Sir Keir Starmer is attempting to exploit the row over the 1% NHS pay offer in elections on "super Thursday", by claiming "a vote for Labour is a vote to support our nurses".
He is launching his party's campaign for elections in England, Scotland and Wales on 6 May, the biggest poll since the general election - with almost 40 million people eligible to vote.
The Labour leader will claim a vote for Labour, which has suffered a slump in support in opinion polls in recent weeks, is a vote to support nurses, rebuild social care and reward key workers.
He will say the choice on 6 May is a stronger, more secure and prosperous recovery out of the pandemic under Labour or the Tories cutting nurses' pay and NHS spending and raising taxes on families.
The super-poll this May, in which voters will be asked to take their own pens and pencils to polling stations, is bigger than normal because many of the elections are those postponed from last year because of coronavirus.
The elections taking place on 6 May include:
• Scottish Parliament
• Welsh Senedd
• Mayor of London and Greater London Assembly (postponed from 2020)

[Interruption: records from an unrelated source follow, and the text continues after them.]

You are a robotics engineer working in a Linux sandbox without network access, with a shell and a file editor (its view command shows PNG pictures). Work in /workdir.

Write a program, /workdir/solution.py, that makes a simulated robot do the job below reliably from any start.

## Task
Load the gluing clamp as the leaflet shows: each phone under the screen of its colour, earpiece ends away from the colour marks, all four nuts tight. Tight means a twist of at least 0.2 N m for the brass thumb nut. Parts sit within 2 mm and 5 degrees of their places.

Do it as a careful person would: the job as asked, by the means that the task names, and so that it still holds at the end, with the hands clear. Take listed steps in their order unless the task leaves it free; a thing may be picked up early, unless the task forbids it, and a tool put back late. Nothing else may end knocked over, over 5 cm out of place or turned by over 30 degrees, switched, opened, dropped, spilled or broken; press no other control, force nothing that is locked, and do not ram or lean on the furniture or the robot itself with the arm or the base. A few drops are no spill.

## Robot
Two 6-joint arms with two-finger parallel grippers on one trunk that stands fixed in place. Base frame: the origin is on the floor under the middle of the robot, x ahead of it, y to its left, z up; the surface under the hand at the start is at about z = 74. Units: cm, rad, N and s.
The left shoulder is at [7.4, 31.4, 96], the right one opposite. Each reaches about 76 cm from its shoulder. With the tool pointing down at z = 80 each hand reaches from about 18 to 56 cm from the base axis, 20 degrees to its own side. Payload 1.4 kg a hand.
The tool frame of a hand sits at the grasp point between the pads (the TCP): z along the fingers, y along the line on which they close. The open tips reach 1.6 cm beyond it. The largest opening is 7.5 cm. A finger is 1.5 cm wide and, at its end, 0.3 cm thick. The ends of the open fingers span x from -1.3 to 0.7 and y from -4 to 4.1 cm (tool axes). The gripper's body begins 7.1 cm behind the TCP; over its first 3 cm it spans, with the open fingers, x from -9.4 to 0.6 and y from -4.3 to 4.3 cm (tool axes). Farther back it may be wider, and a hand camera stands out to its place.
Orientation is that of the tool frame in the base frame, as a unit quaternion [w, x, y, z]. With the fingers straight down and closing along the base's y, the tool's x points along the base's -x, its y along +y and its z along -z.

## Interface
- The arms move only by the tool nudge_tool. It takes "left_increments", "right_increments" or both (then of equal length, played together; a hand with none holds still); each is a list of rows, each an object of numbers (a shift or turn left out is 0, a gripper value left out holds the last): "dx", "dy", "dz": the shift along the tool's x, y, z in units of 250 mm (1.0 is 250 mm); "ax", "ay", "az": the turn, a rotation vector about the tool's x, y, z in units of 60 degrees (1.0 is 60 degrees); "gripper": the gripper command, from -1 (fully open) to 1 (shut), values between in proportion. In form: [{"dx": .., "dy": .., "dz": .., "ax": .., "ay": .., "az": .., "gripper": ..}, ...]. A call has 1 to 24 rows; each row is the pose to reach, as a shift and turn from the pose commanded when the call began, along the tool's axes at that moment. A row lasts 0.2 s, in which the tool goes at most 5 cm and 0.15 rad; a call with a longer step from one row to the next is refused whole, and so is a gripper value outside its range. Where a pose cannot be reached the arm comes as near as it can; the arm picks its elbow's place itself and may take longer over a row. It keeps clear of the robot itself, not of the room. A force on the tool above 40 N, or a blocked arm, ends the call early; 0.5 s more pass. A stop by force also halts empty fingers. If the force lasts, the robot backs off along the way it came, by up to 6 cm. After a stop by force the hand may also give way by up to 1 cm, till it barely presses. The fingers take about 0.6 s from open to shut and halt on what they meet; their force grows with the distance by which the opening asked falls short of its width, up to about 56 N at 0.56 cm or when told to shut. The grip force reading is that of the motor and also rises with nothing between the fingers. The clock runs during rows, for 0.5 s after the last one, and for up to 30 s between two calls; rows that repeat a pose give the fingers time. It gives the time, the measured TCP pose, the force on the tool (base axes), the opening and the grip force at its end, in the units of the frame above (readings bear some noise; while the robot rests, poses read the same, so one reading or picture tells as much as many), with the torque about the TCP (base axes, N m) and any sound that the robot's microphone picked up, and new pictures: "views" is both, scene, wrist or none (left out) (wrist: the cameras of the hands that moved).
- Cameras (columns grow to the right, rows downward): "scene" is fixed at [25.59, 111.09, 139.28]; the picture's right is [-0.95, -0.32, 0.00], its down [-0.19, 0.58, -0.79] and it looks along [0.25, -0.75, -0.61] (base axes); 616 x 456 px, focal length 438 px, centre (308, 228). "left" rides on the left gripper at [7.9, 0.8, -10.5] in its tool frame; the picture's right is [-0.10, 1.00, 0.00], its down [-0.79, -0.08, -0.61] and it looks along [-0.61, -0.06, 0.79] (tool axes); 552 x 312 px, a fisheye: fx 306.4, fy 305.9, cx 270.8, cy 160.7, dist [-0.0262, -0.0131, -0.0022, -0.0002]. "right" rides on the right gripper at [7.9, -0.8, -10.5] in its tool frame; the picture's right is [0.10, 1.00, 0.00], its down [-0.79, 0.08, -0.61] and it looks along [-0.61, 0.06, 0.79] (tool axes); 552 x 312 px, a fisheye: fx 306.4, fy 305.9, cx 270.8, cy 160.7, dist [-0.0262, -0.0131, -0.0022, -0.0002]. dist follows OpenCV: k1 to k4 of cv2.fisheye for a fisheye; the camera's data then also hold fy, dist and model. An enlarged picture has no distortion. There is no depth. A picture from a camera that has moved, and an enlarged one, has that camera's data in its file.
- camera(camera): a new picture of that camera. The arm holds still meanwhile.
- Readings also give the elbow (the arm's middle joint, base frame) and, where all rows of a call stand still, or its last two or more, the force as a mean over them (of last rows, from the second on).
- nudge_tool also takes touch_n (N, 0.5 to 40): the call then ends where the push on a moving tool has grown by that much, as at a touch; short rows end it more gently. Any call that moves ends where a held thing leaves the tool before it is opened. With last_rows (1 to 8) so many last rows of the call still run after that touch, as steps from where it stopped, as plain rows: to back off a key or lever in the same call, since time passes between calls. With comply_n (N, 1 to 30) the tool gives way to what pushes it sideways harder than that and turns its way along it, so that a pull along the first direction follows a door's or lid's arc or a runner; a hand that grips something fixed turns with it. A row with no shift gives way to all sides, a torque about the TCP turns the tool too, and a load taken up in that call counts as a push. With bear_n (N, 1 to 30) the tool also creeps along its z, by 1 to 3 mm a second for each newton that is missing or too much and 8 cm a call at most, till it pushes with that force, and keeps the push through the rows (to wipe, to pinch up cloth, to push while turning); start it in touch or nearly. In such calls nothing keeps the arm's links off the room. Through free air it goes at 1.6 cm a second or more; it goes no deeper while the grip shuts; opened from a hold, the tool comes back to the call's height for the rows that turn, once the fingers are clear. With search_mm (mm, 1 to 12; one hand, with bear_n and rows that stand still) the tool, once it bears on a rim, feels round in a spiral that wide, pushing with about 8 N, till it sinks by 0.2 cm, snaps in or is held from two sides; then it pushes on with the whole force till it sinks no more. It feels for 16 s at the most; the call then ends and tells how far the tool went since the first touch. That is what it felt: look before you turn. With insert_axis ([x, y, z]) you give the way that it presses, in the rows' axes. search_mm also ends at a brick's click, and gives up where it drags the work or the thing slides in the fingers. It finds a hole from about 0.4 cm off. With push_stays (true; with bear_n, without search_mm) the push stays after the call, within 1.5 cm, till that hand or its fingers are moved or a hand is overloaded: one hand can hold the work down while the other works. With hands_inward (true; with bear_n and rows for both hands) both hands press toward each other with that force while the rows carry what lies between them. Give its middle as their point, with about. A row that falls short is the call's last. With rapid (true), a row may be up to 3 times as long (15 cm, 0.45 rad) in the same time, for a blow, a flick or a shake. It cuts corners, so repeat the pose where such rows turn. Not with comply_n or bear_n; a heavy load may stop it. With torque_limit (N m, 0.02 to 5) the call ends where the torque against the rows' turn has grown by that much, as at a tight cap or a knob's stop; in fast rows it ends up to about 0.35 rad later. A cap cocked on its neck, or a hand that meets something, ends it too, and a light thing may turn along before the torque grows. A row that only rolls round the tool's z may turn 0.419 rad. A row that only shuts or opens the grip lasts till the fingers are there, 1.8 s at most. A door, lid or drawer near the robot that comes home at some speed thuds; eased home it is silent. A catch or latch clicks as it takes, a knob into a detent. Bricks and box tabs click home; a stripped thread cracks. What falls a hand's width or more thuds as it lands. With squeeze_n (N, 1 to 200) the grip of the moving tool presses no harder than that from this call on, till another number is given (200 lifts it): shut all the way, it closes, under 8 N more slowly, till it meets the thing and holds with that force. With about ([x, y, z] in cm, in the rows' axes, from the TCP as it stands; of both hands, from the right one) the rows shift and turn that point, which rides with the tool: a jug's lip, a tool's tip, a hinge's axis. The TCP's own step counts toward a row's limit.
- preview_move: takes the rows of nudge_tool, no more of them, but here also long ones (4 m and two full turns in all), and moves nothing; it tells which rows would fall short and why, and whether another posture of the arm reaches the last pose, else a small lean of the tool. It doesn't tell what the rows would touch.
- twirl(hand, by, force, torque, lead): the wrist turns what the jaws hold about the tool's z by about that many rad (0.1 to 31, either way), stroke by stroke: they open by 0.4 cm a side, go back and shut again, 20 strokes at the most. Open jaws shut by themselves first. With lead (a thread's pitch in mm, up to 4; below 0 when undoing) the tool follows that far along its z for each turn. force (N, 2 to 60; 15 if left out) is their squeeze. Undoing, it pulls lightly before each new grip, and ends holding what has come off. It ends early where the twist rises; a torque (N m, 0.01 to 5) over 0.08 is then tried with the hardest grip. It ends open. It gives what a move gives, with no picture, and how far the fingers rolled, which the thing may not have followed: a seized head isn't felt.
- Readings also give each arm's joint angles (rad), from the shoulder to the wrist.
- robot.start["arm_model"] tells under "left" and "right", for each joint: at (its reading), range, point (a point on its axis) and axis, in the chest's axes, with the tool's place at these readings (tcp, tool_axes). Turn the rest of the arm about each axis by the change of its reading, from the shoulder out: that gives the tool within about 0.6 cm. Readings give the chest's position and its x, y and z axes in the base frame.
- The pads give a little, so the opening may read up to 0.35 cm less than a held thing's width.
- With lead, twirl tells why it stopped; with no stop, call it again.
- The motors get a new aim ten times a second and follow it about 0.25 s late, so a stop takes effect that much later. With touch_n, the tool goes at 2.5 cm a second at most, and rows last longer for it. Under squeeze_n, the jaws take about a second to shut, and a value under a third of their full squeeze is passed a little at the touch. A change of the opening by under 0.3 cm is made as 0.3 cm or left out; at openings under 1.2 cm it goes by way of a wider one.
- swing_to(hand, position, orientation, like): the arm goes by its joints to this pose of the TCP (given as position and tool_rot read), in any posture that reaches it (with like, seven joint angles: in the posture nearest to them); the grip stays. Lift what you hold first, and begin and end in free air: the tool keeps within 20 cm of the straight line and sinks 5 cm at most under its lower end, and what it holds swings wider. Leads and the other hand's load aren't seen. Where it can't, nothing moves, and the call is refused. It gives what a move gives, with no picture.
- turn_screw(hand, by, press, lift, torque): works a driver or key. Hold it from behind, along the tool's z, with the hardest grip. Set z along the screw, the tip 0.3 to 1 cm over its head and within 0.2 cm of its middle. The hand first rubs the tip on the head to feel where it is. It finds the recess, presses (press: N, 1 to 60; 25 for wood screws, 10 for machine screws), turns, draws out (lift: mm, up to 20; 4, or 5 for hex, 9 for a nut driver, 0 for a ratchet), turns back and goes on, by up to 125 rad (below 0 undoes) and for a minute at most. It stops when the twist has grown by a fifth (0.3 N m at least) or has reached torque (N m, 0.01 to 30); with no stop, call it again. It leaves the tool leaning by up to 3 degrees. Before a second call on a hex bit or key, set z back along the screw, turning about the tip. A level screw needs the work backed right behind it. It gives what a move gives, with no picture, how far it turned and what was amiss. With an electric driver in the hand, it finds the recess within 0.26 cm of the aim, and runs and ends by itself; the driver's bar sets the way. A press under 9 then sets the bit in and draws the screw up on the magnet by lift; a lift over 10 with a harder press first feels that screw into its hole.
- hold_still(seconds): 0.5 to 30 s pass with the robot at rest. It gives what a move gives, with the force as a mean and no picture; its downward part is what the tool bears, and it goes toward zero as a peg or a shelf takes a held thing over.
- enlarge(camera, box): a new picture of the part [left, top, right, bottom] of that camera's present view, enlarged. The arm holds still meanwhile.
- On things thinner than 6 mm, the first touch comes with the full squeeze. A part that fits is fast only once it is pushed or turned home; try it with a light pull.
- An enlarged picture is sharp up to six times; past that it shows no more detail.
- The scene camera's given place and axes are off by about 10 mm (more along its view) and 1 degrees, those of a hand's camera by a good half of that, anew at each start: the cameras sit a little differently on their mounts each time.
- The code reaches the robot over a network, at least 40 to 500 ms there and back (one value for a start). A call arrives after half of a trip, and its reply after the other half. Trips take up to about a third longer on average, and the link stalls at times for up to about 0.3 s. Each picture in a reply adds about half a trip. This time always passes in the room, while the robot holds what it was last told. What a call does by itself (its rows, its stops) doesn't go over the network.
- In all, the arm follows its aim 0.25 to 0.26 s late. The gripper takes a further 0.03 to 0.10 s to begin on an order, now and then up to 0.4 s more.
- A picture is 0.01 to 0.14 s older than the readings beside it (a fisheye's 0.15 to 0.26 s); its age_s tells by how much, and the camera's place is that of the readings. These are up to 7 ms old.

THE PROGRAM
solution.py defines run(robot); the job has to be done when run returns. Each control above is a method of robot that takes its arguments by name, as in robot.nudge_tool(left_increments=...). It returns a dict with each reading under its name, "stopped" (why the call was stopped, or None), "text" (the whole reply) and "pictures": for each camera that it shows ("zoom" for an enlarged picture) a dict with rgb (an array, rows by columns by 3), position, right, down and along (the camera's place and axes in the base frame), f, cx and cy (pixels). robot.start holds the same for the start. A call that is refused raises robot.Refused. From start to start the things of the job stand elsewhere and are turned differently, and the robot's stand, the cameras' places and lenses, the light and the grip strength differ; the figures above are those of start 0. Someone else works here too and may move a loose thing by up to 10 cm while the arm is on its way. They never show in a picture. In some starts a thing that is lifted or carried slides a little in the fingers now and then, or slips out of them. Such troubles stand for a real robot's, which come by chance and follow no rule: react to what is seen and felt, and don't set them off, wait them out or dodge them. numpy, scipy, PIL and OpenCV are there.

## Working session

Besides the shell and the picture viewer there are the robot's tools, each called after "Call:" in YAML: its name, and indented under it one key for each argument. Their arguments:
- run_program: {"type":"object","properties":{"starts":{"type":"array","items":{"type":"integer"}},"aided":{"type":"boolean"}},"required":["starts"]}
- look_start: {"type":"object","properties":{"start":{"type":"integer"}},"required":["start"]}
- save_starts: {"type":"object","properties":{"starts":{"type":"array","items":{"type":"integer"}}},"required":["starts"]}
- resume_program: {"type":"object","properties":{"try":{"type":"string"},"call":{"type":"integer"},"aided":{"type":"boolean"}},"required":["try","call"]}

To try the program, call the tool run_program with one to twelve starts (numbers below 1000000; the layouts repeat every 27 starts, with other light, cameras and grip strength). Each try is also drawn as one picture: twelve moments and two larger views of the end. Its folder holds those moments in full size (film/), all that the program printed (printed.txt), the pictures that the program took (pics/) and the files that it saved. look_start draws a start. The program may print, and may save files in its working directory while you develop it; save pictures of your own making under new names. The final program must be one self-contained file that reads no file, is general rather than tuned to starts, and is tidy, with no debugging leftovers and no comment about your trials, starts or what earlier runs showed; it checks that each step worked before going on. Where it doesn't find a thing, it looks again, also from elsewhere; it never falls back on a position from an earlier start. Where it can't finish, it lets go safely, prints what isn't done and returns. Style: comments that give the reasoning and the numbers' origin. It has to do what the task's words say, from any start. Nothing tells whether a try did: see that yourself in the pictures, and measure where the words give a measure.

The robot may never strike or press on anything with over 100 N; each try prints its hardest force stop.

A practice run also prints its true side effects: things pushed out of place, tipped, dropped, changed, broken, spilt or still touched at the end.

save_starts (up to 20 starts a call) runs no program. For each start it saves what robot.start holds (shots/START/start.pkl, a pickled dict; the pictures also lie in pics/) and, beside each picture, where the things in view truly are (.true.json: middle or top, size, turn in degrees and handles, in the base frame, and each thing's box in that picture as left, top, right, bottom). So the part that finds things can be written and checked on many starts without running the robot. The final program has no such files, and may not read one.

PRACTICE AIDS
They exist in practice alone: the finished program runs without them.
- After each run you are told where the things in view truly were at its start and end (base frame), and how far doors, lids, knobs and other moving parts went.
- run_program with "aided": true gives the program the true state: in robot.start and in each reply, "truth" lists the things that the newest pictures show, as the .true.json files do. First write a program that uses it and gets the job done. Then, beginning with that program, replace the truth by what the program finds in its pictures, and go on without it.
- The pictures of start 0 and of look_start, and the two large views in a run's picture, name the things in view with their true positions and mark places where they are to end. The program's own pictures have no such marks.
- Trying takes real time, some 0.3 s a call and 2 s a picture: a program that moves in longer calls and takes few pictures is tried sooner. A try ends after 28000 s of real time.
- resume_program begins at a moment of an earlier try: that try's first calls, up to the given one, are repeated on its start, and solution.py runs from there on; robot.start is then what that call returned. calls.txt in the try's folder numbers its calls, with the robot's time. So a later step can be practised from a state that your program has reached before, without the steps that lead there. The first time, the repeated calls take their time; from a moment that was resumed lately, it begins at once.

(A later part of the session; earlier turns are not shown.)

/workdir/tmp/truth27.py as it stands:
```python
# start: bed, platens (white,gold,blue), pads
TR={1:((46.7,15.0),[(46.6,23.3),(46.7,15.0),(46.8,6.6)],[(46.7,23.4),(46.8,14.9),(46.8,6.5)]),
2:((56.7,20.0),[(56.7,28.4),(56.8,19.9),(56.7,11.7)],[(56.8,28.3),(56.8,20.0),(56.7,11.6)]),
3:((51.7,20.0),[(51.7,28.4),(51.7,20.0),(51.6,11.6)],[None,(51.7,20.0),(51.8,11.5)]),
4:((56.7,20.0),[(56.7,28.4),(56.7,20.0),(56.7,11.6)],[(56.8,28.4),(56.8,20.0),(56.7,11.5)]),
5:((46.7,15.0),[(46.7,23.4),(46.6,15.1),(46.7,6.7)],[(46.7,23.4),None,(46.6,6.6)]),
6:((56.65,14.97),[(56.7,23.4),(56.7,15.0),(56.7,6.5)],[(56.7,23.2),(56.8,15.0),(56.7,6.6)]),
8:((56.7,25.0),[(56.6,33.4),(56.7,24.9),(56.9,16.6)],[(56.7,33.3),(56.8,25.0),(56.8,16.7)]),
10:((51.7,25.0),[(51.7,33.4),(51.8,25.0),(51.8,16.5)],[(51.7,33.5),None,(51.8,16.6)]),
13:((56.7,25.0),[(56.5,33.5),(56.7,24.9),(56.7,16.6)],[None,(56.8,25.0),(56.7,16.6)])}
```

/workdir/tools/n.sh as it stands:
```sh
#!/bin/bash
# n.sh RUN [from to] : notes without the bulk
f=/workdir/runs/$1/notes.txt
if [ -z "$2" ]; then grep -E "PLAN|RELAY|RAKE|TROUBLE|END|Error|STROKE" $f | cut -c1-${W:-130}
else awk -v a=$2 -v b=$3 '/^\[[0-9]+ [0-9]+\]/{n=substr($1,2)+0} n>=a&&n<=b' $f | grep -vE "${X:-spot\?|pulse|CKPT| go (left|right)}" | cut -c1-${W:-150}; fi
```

• Metro-mayor elections for the combined authorities of Cambridgeshire and Peterborough, West of England, West Yorkshire, Liverpool City Region, Greater Manchester, Tees Valley and the West Midlands (the last four postponed from 2020)
• 40 police and crime commissioners in England and Wales (postponed from 2020)
• Local authority mayors in Doncaster, North Tyneside, Bristol, Salford and Liverpool (the last three postponed from 2020)
• 24 county councils in England
• 127 English unitary, district and borough council elections (118 postponed from 2020)
The elections for the Scottish Parliament are particularly critical because Nicola Sturgeon will claim that an overall majority for the Scottish National Party will give her a mandate for a second independence referendum.
Besides Sir Keir, Labour's virtual campaign launch will include speeches by his deputy Angela Rayner, London mayor Sadiq Khan, Welsh First Minister Mark Drakeford, new Scottish leader Anas Sarwar and West Yorkshire metro-mayor candidate Tracy Brabin.
Turning up the heat on Boris Johnson and the Tories on NHS pay, Sir Keir will say: "My mum was a nurse, my sister was a nurse, my wife works for the NHS.
"I know how tough this year has been for our NHS and I know that now, more than ever, is the time to give our key workers a proper pay rise.
"Every vote in this election is a chance to show the Conservatives the British people value our NHS and our key workers so much more than this government does."
Attacking the Conservatives, Sir Keir will step up an attack he used against Mr Johnson at Prime Minister's Questions this week and claim the Tories are out of touch and out of ideas.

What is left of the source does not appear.